FGD Penyelenggaraan Ferry Rute Batam Singapura: KPPU Kumpulkan Pihak Terkait

Batam (11/6) – Komisi Pengawas Persaingan Usaha (KPPU) mencoba mengurai permasalahan penyebab kenaikan tarif tiket penyeberangan ferry rute Batam-Singapura dan masukan untuk mengatasi kondisi ini dengan mengumpulkan berbagai pihak yang berkaitan dengan penyelenggaraan ferry Batam-Singapura. Dalam diskusi kelompok terpimpin (focus group discussion/FGD) bertema “Penyelenggaraan Ferry Batam-Singapura” dipimpin oleh Anggota KPPU Eugenia Mardanugraha yang dimoderatori oleh Direktur Kebijakan Persaingan Lelyana Mayasari dengan mengumpulkan stakeholder terkait diantaranya Badan Pengusahaan Batam, Pemprov Kepri, Pemko Batam, Badan Promosi Pariwisata, Masyarakat Transportasi Indonesia, Kadin, GAPASDAP, INSA, ASITA, Operator Fast Ferry Batam-Singapura, PT ASDP Indonesia, PT PELNI, PT Batam Bahari Sejahtera, dan PT Maju Global Indonesia (MV Putri Anggraeni).
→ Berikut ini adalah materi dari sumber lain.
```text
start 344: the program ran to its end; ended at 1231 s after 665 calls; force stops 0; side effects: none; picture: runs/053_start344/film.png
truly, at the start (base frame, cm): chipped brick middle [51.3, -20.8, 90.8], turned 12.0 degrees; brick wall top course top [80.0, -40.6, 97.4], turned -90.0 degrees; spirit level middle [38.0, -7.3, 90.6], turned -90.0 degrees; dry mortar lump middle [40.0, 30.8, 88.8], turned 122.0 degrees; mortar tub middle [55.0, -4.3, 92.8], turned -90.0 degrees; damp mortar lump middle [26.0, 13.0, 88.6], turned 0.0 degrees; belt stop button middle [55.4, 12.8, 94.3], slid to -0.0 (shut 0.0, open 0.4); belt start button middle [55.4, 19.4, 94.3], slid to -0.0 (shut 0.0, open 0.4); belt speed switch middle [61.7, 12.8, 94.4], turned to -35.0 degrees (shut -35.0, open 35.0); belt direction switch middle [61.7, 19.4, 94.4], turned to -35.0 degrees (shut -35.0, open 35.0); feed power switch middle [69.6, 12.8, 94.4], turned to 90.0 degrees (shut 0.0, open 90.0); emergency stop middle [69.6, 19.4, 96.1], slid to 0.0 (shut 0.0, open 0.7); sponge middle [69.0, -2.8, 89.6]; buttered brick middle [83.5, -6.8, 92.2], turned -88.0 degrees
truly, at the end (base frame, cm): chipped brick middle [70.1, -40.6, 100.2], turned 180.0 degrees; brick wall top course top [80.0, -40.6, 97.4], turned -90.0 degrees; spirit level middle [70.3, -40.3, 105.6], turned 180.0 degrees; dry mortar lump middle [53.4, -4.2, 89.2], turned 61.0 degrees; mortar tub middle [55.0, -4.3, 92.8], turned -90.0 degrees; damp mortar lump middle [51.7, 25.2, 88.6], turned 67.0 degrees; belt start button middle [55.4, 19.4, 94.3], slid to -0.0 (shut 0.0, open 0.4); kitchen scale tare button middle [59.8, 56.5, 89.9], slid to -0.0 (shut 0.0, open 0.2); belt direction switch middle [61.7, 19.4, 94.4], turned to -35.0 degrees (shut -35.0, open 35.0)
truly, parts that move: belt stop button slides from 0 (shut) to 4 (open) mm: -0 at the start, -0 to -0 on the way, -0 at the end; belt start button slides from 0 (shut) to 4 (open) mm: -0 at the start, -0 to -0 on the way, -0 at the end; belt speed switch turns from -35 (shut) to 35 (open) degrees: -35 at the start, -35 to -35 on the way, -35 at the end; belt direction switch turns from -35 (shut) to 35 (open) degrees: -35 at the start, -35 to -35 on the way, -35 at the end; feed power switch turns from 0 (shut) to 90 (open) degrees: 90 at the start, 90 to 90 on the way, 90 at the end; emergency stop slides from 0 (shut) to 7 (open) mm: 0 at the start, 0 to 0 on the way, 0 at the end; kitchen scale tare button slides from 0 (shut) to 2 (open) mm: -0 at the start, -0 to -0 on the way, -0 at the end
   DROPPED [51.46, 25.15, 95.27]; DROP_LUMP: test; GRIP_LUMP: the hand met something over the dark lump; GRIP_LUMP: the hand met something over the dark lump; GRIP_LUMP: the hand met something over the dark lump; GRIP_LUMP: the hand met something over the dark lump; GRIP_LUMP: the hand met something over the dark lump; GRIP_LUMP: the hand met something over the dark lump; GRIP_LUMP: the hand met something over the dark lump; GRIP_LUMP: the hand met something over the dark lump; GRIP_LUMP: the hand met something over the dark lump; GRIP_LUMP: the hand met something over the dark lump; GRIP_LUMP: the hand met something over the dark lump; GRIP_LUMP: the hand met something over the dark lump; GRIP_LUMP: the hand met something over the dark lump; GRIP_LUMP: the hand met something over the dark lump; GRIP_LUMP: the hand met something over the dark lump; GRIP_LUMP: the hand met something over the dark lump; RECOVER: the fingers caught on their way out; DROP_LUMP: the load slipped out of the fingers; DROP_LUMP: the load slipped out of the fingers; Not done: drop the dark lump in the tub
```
Sebagaimana diketahui, KPPU menemukan tarif tiket ferry rute Batam-Singapura mengalami kenaikan yang signifikan sejak tahun 2022 hingga saat ini, semula Rp270.000 – Rp450.000 untuk perjalanan pulang pergi, melonjak menjadi Rp800.000 – Rp900.000. Anggota KPPU Eugenia Mardanugraha menuturkan bahwa KPPU sudah melakukan pengecekan harga ferry penyeberangan Batam-Singapura secara langsung di Harbour Bay, Batam Center dan Pelabuhan Sekupang. Dari hasil survey ditemukan tarif yang ditetapkan operator untuk sekali perjalanan adalah di Rp380.000 – Rp400.000 (Indonesia Passport) dan Rp475.000 – Rp485.000 (All Passport) sementara tiket tarif perjalanan untuk pulang pergi sebesar Rp760.000 (Indonesia Passport) dan Rp910.000-915.000 (All Pasport). Dari data tersebut KPPU menemukan adanya perbedaan tarif yang ditetapkan oleh agen pelayaran ferry berdasarkan penggunaan passpornya dan semua operator sama-sama menetapkan harga yang sama untuk perjalanan pulang pergi menggunakan Indonesia Passport.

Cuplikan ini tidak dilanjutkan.